If you want to advance your career and step up to a higher level of functioning and status, yet are not willing to say “no” to old, familiar ways of working and risk new behavior, then you are likely to stay put.  The truth, is that if you do not exercise the Courage to Learn and Grow, if you are not willing to step out of your comfort-zone, then your comfort zone might become a prison cell that prevents you from realizing your aspirations or dreams.

Edge of the world

There are 4 key actions you can take to break out of the addiction to comfort trap.

 

1.) Commit to cultivating the Courage to Learn and Grow.

Stop and reflect on the following questions: “Am I willing to truly be uncomfortable, to get out of what feels familiar and safe, to step into the unknown, in order to achieve what I want?”

“Where does my attachment, or even addiction, to being comfortable show up most when I start to go after what I want and I am stopping myself, making excuses, avoiding or procrastinating?”

“Am I willing to not know and to begin again?”

2. Write down, commit to paper, the major goals that you wish to accomplish.

Then read through the list and put beside it a compelling reason to achieve it.  If you do not have a compelling reason then cross it off your list.  With the ones left, ask yourself, “Am I willing to commit to making this goal a reality?  Am I willing to be really uncomfortable to make it so?”

Only go forward on the goal(s) that have a compelling reason and that you are willing to step into active discomfort to achieve.

3. Make a list of the things you will need to do to achieve one of your major goals.

Notice each activity that is a stretch for you, the things that will make you uncomfortable, and that are really not normal for you to do.  Look at the activity or action that makes you most uncomfortable and find a model of excellence. Ask, “Whom do I know of (personally or through story or the media) who is really accomplished at that kind of action or activity?”

Write down the name and then read about that person, watch him or her in action and study HOW she or he talks, moves, works and presents her/himself.

4. Practice the most uncomfortable behavior first.

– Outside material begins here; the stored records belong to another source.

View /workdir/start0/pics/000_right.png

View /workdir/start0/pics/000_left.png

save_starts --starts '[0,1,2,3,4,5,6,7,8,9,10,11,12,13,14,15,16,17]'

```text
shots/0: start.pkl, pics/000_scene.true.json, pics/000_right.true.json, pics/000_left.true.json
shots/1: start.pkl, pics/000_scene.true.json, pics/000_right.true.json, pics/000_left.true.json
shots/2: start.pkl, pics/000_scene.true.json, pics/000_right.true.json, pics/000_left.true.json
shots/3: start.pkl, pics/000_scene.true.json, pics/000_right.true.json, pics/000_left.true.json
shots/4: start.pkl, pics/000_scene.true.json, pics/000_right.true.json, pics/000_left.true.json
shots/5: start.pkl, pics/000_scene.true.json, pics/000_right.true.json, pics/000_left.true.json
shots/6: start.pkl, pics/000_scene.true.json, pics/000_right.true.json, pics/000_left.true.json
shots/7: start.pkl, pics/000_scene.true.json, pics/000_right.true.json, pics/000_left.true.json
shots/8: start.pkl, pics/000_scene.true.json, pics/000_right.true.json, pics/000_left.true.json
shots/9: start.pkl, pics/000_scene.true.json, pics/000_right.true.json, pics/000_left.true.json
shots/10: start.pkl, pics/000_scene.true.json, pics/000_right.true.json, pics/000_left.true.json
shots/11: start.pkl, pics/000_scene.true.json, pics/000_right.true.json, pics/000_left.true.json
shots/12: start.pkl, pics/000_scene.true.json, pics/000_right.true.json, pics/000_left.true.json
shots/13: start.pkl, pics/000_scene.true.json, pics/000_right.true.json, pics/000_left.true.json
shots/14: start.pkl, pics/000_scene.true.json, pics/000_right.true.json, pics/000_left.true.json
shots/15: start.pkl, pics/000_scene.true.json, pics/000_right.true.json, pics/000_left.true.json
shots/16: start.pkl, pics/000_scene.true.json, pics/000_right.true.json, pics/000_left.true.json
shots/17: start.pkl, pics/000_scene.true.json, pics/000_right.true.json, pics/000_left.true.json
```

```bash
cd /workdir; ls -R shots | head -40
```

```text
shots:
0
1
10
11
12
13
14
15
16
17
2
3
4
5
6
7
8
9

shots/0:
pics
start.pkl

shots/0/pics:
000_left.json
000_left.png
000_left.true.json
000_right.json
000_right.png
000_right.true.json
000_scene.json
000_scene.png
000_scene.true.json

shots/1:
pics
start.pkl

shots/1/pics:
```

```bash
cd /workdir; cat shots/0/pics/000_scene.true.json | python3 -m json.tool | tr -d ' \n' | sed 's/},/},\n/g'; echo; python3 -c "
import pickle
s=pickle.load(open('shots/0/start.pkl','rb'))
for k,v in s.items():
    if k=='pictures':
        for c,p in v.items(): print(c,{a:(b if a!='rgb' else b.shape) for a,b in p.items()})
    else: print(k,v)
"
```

Act on what is most challenging for you by modeling yourself after the person(s) you identified in step 3. Notice every time an excuse or some other form of resistance pops up trying to get you to step back into your old, familiar comfort zone.  Think then of your model of excellence, what he or she would say or do at that moment, and follow through on that, not the old pattern.

Be patient and persistent with yourself. Pause and reflect often on your compelling reasons in step 2 above.

If you persist in these steps…

Within a matter of twelve to fourteen weeks, you will discover that your addiction to comfort is now only a preference and that it no longer has the power to keep you from stepping out to achieve what you wish.

Rainbow over water.

The other interesting phenomenon is that what used to be highly uncomfortable is now only somewhat challenging to you.  Your comfort zone has expanded, and your capacity and abilities have become bigger!  After all, it’s OK to like being comfortable. We simply do not want it to be trap.

And keep in mind that all new behavior, when practiced long enough, becomes much more comfortable.  Thus, exercising the Courage to Learn and Grow, we keep expanding our zone of comfort, becoming more flexible, open, adaptable and capable in all aspects of our lives.

Are you willing to be uncomfortable enough to truly learn and grow?